An immunoassay capable of recognizing the functionally relevant receptor-binding complex with leptin was developed (bioLep). The analytical quality of bioLep was validated and compared to a conventional assay for immune-reactive leptin (irLep). Its clinical relevance was evaluated in a cohort of lean and obese children and adults as well as in children diagnosed with functional leptin deficiency and their parents.
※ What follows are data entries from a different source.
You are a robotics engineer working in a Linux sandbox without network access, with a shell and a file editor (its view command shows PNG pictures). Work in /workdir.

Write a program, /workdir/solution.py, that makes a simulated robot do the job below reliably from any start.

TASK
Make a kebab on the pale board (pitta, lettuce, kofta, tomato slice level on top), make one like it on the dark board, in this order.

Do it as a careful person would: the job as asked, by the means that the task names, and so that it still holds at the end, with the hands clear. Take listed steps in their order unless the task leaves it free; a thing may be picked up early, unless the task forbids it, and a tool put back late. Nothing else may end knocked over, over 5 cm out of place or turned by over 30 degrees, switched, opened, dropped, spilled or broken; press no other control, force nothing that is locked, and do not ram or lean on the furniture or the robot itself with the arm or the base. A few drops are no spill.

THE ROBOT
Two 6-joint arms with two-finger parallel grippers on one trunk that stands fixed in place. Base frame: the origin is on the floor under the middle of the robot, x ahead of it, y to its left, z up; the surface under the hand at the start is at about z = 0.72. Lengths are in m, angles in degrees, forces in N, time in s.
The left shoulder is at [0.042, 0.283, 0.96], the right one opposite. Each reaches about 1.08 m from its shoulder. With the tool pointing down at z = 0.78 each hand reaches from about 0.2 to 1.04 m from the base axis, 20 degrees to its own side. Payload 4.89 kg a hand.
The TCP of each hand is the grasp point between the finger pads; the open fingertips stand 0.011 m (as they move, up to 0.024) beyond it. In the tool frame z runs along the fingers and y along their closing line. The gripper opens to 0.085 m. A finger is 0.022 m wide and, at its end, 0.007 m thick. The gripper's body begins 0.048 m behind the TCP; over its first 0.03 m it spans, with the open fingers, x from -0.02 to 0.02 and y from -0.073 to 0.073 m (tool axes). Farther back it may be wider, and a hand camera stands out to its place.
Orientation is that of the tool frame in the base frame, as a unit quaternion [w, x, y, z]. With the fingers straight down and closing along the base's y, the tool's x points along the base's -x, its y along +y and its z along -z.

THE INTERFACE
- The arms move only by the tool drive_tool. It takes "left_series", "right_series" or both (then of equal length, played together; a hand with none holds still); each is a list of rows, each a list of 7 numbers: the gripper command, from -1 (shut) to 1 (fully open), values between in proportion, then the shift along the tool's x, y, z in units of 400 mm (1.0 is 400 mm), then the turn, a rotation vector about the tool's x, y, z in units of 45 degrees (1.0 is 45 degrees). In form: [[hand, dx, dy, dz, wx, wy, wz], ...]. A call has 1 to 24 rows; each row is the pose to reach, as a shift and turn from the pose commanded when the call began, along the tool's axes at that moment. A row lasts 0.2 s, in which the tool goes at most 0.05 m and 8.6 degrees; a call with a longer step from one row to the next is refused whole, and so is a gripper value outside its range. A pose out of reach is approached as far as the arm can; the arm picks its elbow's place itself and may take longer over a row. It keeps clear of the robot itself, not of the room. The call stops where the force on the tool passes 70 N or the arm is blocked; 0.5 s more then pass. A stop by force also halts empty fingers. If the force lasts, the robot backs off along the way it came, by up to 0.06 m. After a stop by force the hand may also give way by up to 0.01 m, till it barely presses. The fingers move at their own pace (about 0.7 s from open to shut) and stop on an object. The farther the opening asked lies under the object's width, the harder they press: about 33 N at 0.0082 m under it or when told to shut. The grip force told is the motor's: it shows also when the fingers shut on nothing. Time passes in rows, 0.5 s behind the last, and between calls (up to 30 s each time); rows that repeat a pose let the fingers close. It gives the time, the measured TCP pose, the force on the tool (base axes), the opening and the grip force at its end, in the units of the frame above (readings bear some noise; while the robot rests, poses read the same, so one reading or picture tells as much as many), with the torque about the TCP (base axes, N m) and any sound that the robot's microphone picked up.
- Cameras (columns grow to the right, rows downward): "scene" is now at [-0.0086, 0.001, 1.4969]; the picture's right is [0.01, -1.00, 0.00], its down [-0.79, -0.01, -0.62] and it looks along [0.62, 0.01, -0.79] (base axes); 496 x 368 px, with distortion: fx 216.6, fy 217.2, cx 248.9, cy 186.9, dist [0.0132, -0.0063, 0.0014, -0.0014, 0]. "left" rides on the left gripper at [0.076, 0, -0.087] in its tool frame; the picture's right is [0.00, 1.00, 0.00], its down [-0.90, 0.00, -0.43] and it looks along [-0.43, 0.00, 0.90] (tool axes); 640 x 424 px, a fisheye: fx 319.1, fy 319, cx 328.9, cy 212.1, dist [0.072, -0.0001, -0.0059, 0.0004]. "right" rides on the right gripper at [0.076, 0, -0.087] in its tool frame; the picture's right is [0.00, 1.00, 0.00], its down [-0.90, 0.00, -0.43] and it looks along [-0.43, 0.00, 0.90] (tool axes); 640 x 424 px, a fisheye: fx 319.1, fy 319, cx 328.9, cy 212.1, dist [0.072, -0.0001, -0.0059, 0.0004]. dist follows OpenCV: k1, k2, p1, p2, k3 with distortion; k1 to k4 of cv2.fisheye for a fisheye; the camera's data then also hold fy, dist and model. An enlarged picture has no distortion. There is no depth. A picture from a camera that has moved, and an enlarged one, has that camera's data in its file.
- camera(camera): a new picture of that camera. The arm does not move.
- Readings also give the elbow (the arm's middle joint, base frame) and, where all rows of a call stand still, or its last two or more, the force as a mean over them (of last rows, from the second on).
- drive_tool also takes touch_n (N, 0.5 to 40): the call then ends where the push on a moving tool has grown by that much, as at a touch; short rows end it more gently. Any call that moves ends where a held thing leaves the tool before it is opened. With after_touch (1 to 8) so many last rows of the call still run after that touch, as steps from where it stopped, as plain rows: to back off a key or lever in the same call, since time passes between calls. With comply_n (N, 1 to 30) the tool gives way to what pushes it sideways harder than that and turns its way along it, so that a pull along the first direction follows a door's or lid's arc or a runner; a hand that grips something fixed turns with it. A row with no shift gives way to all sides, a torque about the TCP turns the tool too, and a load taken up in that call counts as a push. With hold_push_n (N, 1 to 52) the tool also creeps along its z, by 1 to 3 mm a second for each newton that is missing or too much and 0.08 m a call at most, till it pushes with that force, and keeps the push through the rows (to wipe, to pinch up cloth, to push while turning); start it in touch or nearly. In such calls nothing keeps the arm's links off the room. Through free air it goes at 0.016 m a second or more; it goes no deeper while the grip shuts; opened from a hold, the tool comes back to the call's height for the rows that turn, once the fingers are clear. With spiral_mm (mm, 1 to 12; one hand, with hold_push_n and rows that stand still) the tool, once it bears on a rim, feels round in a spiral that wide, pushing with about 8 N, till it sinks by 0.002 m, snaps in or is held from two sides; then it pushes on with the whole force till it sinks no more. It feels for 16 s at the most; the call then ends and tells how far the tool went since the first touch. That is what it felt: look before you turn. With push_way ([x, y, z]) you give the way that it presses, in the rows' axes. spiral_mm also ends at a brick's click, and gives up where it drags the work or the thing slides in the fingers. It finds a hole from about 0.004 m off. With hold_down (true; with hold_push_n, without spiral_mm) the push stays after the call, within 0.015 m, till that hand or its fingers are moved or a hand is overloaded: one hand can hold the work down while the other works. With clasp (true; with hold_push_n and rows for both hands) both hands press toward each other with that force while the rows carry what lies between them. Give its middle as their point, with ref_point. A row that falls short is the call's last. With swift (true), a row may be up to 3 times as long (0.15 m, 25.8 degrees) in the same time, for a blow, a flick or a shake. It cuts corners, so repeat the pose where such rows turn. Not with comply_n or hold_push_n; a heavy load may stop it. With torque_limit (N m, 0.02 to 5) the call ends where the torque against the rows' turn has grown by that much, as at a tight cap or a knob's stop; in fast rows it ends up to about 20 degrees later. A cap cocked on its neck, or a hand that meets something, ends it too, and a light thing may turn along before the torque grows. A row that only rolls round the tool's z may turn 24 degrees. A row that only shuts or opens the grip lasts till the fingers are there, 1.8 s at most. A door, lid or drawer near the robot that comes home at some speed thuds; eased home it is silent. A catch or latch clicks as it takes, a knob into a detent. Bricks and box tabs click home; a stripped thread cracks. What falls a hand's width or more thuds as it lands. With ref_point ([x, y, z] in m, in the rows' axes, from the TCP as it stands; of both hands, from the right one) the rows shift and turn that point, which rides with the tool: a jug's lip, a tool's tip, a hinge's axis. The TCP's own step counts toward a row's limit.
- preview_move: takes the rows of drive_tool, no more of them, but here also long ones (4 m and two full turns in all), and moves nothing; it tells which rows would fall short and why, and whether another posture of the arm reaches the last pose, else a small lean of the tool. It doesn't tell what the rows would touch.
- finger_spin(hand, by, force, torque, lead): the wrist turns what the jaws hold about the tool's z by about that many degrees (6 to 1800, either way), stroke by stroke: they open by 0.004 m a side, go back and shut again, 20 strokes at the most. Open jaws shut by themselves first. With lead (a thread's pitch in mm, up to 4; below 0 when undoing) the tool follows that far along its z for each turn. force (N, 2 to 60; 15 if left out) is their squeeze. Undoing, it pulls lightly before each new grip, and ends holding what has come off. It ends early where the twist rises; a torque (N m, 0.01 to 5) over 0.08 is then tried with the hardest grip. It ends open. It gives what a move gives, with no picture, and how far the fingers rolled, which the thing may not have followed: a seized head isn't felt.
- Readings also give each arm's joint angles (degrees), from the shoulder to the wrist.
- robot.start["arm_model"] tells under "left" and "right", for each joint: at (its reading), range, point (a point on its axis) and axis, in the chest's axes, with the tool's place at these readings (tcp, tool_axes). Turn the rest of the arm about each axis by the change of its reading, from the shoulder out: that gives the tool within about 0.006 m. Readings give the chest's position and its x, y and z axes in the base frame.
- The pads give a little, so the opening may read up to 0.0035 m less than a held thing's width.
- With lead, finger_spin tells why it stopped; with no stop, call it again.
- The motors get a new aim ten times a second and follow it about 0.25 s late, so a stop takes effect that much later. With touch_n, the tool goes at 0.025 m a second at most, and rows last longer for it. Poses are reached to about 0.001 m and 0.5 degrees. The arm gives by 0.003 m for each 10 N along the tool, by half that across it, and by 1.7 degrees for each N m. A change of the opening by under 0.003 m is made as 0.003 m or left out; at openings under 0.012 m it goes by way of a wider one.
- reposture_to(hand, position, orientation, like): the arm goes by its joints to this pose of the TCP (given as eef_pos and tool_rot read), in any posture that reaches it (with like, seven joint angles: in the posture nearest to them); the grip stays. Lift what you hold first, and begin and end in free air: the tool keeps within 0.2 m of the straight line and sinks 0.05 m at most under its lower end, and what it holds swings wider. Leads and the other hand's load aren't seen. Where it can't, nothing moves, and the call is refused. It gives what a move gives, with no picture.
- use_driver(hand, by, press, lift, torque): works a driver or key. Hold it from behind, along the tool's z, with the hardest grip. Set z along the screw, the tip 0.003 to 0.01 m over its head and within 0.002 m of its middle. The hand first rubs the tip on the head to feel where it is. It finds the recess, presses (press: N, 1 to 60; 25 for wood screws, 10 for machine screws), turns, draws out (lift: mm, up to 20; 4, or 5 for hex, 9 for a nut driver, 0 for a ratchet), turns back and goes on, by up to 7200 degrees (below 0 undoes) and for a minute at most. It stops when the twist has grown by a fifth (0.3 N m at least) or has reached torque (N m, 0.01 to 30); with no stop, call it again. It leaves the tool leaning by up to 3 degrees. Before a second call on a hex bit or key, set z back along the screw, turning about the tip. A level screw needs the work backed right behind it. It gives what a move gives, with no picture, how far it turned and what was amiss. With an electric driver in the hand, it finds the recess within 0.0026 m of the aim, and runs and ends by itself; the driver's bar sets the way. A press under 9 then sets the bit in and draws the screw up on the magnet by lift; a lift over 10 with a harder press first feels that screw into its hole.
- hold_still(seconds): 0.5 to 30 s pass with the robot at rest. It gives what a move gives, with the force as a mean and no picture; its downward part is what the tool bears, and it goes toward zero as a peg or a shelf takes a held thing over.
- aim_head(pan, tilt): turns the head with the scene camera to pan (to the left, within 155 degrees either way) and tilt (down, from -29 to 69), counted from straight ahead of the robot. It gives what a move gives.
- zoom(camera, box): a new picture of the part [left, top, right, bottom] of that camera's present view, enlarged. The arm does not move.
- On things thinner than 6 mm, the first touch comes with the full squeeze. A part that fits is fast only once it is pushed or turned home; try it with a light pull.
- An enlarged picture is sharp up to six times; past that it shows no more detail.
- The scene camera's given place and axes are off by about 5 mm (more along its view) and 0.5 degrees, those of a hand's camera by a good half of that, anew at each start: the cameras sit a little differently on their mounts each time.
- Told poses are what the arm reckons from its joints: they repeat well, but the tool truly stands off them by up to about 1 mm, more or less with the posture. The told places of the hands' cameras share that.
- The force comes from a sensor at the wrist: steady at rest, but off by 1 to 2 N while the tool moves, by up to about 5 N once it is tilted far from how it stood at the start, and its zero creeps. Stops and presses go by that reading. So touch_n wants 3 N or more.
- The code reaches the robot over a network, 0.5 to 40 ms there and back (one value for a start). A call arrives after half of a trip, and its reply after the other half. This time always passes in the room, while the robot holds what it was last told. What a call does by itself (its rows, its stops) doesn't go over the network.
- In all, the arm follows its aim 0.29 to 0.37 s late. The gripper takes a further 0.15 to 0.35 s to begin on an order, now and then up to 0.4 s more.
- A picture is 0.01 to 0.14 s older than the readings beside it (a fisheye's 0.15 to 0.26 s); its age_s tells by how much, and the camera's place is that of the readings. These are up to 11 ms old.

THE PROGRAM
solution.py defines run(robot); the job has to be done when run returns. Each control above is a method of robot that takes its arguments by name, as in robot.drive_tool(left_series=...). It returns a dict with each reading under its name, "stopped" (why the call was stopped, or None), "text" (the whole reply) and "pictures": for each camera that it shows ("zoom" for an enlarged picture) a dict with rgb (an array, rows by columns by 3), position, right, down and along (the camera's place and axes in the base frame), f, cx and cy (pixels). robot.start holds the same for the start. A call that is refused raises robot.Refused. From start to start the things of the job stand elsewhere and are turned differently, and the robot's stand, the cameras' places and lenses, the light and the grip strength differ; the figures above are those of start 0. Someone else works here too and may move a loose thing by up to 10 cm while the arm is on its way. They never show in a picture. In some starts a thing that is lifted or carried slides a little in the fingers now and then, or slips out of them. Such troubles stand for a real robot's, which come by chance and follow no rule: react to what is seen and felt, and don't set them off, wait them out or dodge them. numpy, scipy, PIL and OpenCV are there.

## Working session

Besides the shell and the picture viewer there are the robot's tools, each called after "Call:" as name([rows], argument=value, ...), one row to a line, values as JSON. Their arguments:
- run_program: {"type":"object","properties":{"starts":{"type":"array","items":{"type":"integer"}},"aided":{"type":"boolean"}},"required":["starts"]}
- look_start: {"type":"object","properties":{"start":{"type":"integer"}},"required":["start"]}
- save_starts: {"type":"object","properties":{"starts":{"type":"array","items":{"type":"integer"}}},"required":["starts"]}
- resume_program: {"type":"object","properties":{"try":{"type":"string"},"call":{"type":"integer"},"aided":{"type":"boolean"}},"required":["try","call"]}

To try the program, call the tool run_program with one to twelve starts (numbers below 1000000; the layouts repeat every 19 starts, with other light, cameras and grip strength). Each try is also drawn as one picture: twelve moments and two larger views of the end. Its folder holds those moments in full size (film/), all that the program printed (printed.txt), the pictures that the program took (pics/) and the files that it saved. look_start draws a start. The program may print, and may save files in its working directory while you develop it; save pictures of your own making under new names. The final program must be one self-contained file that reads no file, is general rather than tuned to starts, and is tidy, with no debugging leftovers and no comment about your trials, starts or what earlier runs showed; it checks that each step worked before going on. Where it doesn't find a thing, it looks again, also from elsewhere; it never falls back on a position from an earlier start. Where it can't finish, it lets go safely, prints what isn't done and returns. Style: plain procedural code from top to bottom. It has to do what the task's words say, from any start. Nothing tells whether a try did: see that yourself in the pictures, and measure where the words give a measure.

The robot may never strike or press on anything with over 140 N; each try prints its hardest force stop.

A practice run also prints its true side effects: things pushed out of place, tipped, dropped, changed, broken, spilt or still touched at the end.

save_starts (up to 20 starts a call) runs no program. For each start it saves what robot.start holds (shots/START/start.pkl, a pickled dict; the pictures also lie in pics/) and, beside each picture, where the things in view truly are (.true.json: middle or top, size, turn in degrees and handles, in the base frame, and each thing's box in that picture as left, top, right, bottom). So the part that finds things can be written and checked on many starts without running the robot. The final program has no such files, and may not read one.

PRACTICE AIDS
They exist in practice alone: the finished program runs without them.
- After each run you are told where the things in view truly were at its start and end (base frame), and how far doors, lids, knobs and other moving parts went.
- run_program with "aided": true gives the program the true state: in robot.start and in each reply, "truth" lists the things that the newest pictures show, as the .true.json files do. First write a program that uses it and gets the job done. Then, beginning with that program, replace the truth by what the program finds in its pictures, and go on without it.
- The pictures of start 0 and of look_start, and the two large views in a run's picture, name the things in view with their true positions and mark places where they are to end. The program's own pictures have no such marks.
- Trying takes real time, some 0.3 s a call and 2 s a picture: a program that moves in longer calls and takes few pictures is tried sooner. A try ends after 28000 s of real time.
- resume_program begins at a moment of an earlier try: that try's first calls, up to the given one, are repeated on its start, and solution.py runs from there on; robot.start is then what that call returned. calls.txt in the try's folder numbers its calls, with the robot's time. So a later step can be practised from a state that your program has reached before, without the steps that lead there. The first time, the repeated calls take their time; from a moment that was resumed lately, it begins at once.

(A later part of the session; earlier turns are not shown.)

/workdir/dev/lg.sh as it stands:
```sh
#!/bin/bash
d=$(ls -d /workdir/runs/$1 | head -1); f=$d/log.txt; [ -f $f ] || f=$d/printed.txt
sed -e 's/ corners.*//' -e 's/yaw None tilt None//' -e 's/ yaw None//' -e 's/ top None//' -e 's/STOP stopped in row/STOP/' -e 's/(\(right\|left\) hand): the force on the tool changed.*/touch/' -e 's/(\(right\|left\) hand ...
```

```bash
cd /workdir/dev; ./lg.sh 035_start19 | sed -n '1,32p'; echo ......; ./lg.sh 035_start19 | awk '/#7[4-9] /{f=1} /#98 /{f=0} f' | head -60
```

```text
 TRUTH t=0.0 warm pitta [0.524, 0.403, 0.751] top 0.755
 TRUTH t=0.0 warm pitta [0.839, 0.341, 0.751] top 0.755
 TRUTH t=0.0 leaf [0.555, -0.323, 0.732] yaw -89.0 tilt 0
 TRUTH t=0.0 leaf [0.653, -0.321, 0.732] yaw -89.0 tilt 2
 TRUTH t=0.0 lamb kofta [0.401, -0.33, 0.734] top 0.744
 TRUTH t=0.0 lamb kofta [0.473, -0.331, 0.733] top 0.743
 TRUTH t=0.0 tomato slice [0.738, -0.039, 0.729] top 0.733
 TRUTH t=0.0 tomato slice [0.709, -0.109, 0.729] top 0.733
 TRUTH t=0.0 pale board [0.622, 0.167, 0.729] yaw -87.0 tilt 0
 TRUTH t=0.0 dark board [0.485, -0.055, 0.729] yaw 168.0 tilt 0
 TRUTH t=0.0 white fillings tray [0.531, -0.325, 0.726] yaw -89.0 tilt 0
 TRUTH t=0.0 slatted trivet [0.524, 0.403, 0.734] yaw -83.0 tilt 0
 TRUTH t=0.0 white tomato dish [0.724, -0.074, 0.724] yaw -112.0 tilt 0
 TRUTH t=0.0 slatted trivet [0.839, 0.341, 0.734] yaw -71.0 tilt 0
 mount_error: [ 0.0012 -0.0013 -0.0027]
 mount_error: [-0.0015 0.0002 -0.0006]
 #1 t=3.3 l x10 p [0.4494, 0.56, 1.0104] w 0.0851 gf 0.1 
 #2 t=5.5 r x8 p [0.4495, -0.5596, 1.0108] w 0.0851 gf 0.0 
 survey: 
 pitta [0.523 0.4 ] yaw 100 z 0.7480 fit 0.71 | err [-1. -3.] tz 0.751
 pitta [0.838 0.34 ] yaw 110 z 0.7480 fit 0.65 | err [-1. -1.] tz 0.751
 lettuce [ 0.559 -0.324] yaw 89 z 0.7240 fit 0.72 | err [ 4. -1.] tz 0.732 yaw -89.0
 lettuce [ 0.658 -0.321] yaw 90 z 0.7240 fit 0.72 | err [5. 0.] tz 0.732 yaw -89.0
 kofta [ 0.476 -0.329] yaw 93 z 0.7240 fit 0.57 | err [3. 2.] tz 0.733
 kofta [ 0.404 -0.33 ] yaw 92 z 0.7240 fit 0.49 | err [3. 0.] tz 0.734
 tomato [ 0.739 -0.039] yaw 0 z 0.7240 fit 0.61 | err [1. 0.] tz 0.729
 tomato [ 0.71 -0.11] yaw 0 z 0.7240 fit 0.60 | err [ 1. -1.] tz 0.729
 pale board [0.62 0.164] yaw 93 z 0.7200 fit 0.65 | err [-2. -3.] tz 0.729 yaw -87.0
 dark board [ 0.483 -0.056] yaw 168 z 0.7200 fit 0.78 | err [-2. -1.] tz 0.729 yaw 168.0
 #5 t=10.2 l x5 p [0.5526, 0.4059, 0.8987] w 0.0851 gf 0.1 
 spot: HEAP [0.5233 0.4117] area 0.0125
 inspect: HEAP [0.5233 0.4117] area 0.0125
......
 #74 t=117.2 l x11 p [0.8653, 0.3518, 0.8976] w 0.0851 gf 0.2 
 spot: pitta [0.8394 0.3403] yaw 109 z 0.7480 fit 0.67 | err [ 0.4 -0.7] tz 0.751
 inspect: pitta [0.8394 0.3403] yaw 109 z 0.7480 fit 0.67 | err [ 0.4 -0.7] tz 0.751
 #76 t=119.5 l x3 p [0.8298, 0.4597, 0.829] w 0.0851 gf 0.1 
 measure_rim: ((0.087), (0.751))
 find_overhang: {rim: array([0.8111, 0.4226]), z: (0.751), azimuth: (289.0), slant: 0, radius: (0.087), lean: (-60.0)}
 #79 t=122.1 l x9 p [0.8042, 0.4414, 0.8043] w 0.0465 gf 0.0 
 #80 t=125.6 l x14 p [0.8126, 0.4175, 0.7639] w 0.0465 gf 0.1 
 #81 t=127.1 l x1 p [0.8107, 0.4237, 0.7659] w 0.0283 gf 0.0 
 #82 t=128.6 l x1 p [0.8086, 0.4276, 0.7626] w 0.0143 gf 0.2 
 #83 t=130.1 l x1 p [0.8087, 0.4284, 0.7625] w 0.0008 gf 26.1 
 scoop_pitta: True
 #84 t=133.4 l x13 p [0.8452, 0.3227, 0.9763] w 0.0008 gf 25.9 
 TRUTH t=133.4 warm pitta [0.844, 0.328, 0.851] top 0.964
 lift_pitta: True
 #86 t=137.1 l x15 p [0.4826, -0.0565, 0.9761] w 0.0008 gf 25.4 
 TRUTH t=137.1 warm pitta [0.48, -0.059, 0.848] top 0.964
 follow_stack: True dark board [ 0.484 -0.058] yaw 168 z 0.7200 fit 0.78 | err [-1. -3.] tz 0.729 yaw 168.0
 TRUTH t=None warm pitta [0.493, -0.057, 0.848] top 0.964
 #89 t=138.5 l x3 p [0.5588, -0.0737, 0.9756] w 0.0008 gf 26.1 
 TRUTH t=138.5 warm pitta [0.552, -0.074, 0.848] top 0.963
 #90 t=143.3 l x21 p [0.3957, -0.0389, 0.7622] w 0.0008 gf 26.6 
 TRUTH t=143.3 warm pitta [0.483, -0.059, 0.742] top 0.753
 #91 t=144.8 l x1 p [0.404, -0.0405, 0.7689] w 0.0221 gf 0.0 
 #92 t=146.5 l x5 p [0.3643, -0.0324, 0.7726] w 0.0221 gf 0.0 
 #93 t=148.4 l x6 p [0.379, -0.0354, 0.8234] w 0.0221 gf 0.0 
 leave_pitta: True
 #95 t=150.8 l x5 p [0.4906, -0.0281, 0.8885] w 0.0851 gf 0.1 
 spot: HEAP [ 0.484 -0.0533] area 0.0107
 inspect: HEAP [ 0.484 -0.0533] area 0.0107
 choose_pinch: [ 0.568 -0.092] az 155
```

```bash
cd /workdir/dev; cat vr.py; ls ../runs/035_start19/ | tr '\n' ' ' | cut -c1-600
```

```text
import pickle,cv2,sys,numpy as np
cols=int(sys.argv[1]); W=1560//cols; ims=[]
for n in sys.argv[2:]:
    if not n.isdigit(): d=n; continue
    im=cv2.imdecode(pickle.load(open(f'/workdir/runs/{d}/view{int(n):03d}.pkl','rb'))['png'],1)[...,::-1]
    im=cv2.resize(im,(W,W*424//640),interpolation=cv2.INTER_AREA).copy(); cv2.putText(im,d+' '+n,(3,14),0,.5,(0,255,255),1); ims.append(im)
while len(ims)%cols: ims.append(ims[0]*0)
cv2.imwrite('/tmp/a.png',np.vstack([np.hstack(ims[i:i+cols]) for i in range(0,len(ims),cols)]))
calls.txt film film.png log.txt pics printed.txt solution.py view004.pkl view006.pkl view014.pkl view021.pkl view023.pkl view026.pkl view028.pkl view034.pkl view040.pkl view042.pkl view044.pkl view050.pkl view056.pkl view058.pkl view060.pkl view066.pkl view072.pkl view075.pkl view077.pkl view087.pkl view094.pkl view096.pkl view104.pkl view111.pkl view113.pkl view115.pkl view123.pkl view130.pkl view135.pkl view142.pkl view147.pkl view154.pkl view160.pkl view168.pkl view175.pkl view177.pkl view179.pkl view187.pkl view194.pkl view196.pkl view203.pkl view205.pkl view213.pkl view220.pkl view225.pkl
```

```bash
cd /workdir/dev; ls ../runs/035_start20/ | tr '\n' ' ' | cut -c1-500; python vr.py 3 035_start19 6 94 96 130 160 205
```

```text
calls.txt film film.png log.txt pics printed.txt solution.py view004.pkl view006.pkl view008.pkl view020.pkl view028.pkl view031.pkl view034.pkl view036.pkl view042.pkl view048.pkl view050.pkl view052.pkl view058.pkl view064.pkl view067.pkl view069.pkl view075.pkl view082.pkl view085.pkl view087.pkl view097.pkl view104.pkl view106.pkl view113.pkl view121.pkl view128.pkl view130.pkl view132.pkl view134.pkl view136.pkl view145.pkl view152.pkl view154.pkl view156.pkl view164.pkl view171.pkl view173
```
In the clinical cohort, a bioLep/irLep ratio of 1.07 (range: 0.80-1.41) was observed. Serum of patients with non-functional leptin due to homozygous amino acid exchanges (D100Y or N103K) revealed high irLep but non-detectable bioLep levels. Upon treatment of these patients with metreleptin, irLep levels decreased, whereas levels of bioLep increased continuously. In patient relatives with heterozygous amino acid exchanges, a bioLep/irLep ratio of 0.52 (range: 0.48-0.55) being distinct from normal was observed.
The new bioLep assay is able to diagnose impaired leptin bioactivity in severely obese patients with a homozygous gene defect and in heterozygous carriers of such mutations. The assay serves as a diagnostic tool to monitor leptin bioactivity during treatment of these patients.
功能性瘦素缺乏的特征是循环免疫反应性瘦素(irLep)水平升高,但由于受体结合缺陷,该激素的生物活性降低。鉴于受影响的患者可以用米替福辛成功治疗,旨在开发并验证一种检测功能性瘦素缺乏的诊断工具。
开发了一种能够识别与瘦素功能相关的受体结合复合物的免疫测定法(bioLep)。对bioLep的分析质量进行了验证,并与传统的免疫反应性瘦素(irLep)测定法进行了比较。在一组瘦和肥胖的儿童及成人以及被诊断为功能性瘦素缺乏的儿童及其父母中评估了其临床相关性。
在临床队列中,观察到bioLep/irLep比值为1.07(范围:0.80 - 1.41)。由于纯合氨基酸交换(D100Y或N103K)导致非功能性瘦素的患者血清显示出高irLep水平,但未检测到bioLep水平。用米替福辛治疗这些患者后,irLep水平下降,而bioLep水平持续上升。在具有杂合氨基酸交换的患者亲属中,观察到bioLep/irLep比值为0.52(范围:0.48 - 0.55),与正常情况不同。
结论新的bioLep测定法能够诊断严重肥胖且具有纯合基因缺陷的患者以及此类突变的杂合携带者中的瘦素生物活性受损。该测定法可作为监测这些患者治疗期间瘦素生物活性的诊断工具。